Earlier this month I purposely set out to discover what blogging was all about. When my search turned up The Ageless Project, I was intrigued by the whole concept. Then, I was curious as to what a contemporary with my same birth year might "blog" about. Alas, no one writing with that reference year. So, I explored some of the other years. Early on the words "Time Goes By" resonated with me. Soon found myself caught up in a site where timely news, meaningful ideas, thoughtful views, honest and open feelings were being expressed, with comments and any responses respectfully written.

I deliberated over issues of security and privacy for a day or so before offering my first comment. In retrospect, I realize I did not take the time to fully understand the entire structure of the home page though it is only too obvious to me now. I just didn't get the big picture, I'm embarrassed to say. Also, my random reading was limited and erratic, a sampling if you will. But in the end, the topics are what attracted my attention.

Now, I've taken some time to review the blogs and comments in this section. I've gained greater understanding of the history of this blog. I, also, have a deeper perspective and greater appreciation for this blog community.

I do also want to say, I just noticed the section on Blogging for Older Viewers, scanned it, quickly concluded I could benefit from spending some time there myself; more to learn even if I am one of the "older viewers." (Wasn't sure if it was meant for comment contributors like me, or for those setting up blogs. Either way, it's a good idea.)

My generation, too, was aware of the prevailing attitude toward a girl who was perceived as "smart." The general expectations were for a girl to marry, have a family. If you wanted more, you could be a nurse since you would be more able to care for your family, including the older members in the years to come when they needed help.

Fortunately, my mother wanted more for me. When she was 21 yrs of age, women were first allowed to vote. She had attended "Normal School," then taught for a time in a one room school house before marrying. All those years later, in my school, the male occupational counselor recognized my abilities, pointing out the doors would be open for me. He said being a secretary or a teacher would both be good choices since I wanted to go to college. My brother, 10 yrs older, came to visit; told me there were even other jobs I could do, too. Wow!

Fast forward to the days of the vocal feminists. I had temporarily left the working world, was married, had a couple of children. I always defended the feminists, was unashamed to say I was one, but explained I could not support the faction who denigrated men or belittled housewives. While some outspoken feminists may have truly believed everything they said, my work experience informed me that people do outrageous things sometimes in order to garner attention. Most importantly,I believed, was the feminists intent to attract the press -- especially television news in those days. (How has it changed?)

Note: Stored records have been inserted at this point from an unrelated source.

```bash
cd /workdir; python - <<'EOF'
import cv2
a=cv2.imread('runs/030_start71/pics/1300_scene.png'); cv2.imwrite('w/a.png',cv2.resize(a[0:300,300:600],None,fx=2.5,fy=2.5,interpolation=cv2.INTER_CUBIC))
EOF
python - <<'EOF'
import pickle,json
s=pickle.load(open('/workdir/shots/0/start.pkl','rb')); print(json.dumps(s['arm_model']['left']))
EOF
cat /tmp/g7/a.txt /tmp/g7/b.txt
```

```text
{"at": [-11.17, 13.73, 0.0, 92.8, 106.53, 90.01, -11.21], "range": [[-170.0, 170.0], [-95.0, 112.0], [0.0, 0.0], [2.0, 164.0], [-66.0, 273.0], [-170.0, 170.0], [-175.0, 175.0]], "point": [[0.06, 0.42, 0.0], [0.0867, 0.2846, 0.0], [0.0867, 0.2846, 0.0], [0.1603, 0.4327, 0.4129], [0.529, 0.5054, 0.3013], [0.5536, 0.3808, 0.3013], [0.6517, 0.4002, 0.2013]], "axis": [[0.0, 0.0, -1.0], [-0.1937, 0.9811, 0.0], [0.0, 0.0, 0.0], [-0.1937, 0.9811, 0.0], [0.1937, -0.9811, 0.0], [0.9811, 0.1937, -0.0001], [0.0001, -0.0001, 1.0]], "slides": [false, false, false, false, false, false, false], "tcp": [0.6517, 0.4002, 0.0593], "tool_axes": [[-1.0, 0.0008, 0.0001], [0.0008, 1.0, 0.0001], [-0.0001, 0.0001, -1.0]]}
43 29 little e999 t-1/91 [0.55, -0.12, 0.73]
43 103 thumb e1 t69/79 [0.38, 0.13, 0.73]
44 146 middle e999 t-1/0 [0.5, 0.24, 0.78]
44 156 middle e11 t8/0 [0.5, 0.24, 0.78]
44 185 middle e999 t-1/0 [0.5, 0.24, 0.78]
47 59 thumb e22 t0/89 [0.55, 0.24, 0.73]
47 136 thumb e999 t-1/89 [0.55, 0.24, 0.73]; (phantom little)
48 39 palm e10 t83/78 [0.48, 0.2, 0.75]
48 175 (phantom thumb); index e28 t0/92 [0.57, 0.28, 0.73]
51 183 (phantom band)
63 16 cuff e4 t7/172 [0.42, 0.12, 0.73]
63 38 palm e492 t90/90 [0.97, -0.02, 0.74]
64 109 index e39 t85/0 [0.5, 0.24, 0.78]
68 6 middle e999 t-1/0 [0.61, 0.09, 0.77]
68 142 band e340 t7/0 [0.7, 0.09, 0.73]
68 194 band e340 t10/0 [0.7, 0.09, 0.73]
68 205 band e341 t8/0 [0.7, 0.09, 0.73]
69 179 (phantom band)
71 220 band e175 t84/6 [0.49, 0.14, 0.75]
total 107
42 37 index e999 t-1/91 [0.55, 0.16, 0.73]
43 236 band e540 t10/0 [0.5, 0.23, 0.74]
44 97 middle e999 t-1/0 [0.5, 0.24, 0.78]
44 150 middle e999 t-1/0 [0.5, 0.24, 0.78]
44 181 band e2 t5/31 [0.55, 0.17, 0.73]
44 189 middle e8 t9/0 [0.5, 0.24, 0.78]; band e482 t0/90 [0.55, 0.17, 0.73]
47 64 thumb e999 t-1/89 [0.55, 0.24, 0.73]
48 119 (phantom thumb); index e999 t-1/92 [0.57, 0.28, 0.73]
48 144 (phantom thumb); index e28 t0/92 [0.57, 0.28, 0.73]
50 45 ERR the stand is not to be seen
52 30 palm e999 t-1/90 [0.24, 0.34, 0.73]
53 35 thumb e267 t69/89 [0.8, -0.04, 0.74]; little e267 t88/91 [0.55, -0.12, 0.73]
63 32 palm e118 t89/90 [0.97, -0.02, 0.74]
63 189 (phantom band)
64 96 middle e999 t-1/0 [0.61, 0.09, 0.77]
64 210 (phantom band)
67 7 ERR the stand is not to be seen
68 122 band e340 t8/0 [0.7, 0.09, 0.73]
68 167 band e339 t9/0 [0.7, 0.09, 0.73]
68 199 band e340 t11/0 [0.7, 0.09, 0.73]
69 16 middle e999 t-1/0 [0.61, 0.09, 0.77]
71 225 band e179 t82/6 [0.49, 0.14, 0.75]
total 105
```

I believe those of us who expressed our views as I did, were a very important element in the women's movement. I was active on the ground level simply by espousing my views to those with whom I came in contact, debating the issues in conversation, converting a few, I'd like to believe, or at least, giving them a different perspective.

Just as there is a need for outspoken public leaders, the value of the grass roots contingency should never be marginalized.

I am concerned that many women and girls in the younger generations do not fully realize how fragile the hold is on our place as equals with full rights in this country today. Look around the world at other countries. But, perhaps, this is a topic best left for another section.

Many of my reservations toward blogging have been resolved. In time I look forward to visiting other blogs but what time I have seems to be taken up here for now. Just want all who contribute in any way, blogger, comment authors to know I appreciate them even if we have different perspectives. Thanks for the opportunity to expand my views with your input and to express my own.